Our sales for 1973 rose 50 percent, to $4.8 million, a number that
staggered me the first time I saw it on a piece of paper. Wasn’t it only
yesterday that we’d done $8,000? And yet there was no celebration. Between
our legal troubles and our supply woes, we might be out of business any
minute. Late at night I’d sit with Penny and she’d ask, for the umpteenth
time, what we were going to do if Blue Ribbon went under. What was the
plan? And for the umpteenth time I’d reassure her with optimistic words that
I didn’t wholly believe.
Then, that fall, I had an idea. Why not go to all of our biggest retailers
and tell them that if they’d sign ironclad commitments, if they’d give us large
and nonrefundable orders, six months in advance, we’d give them hefty
discounts, up to 7 percent? This way we’d have longer lead times, and fewer
shipments, and more certainty, and therefore a better chance of keeping cash
balances in the bank. Also, we could use these long-term commitments from
heavyweights like Nordstrom, Kinney, Athlete’s Foot, United Sporting
Goods, and others, to squeeze more credit out of Nissho and the Bank of
California. Especially Nissho.
The retailers were skeptical, of course. But I begged. And when that
didn’t work I made bold predictions. I told them that this program, which
we were calling “Futures,” was the future, for us and everyone else, so they’d
better get on board. Sooner rather than later.
I was persuasive because I was desperate. If we could just take the lid of our
annual growth limits. But retailers continued to resist. Over and over we
heard: “You newbies at Nike don’t understand the shoe industry. This new
idea will never fly.”
My bargaining position was suddenly improved when we rolled out
several eye-popping new shoes, which customers were sure to demand. The
Bruin was already popular, with its outsoles and uppers cooked together to
give a more stable ride. Now we debuted an enhanced version, with bright
green suede uppers. (Paul Silas of the Boston Celtics had agreed to wear a
pair.) Plus, two new Cortezes, a Leather and a Nylon, both of which figured
to be our bestselling shoes yet.
At last, a few retailers signed on. The program started to gain traction.

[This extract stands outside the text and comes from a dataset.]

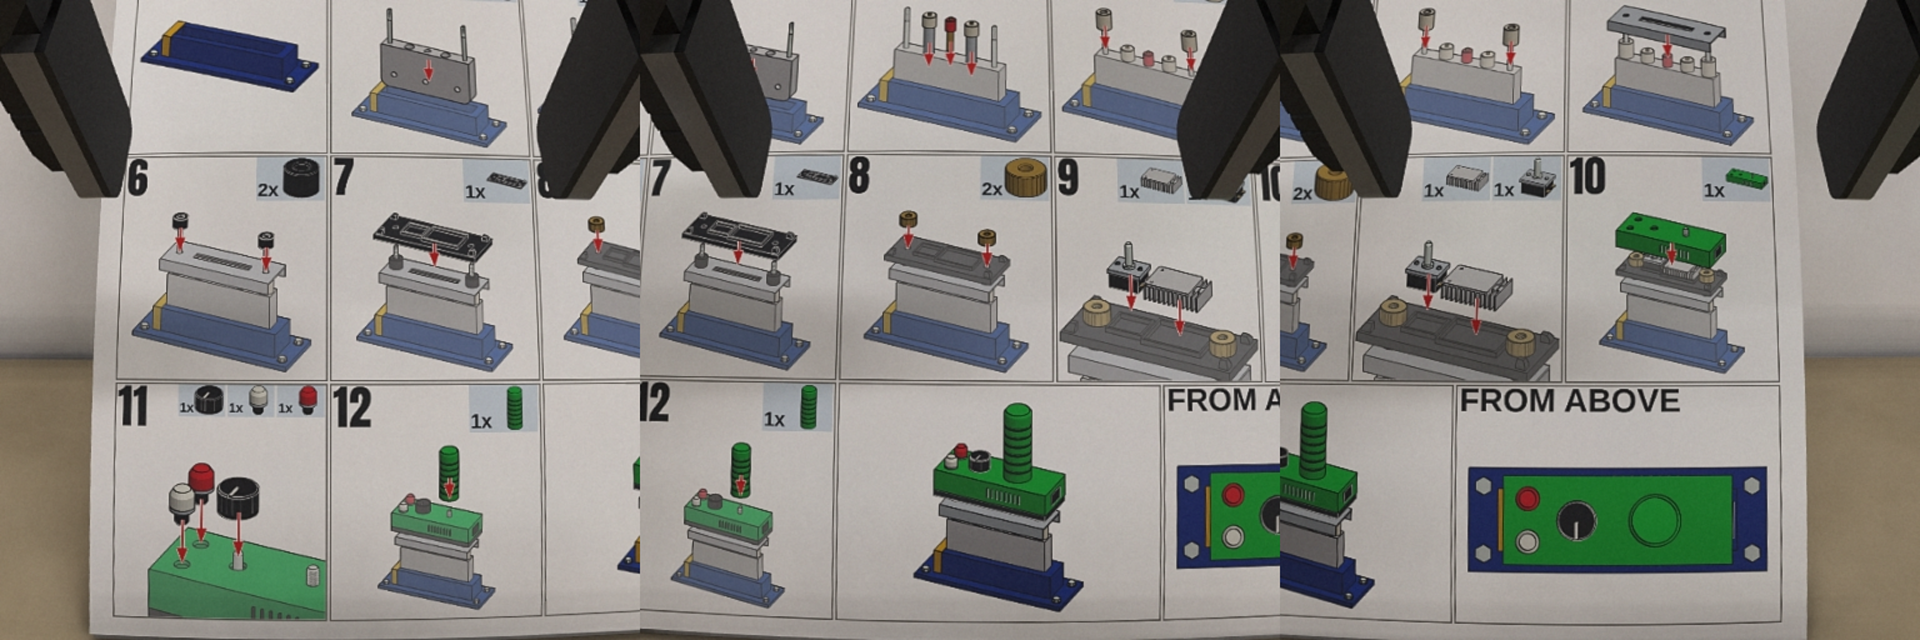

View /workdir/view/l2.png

Before long, the stragglers and holdouts were desperate to be included.
SEPTEMBER 13, 1973. My fifth wedding anniversary. Once again Penny
woke me in the middle of the night to say she wasn’t feeling well. But this
time, on the drive to the hospital, I had more on my mind than just the baby.
Futures program. Pair count. Pending trial. So of course I got lost.
I circled back, retraced my steps. My brow beginning to bead with sweat,
I turned down a street and saw the hospital up ahead. Thank goodness.
Once again they wheeled Penny away, and once again I waited, and
wilted, in the bullpen. This time I tried to do some paperwork, and when the
doctor came and found me, and told me I had another son, I thought: Two
sons. A pair of sons.
The ultimate pair count.
I went to Penny’s room and met my new boy, whom we named Travis.
Then I did a bad thing.
Smiling, Penny said the doctors told her she could go home after two
days, instead of the three they’d required after Matthew. Whoa, I said, hold
on there, the insurance is willing to pay for another day in the hospital—
what’s your hurry? Might as well kick back, relax. Take advantage.
She lowered her head, cocked an eyebrow. “Who’s playing and where is
it?” she said.
“Oregon,” I whispered. “Arizona State.”
She sighed. “Okay,” she said. “Okay, Phil. Go.”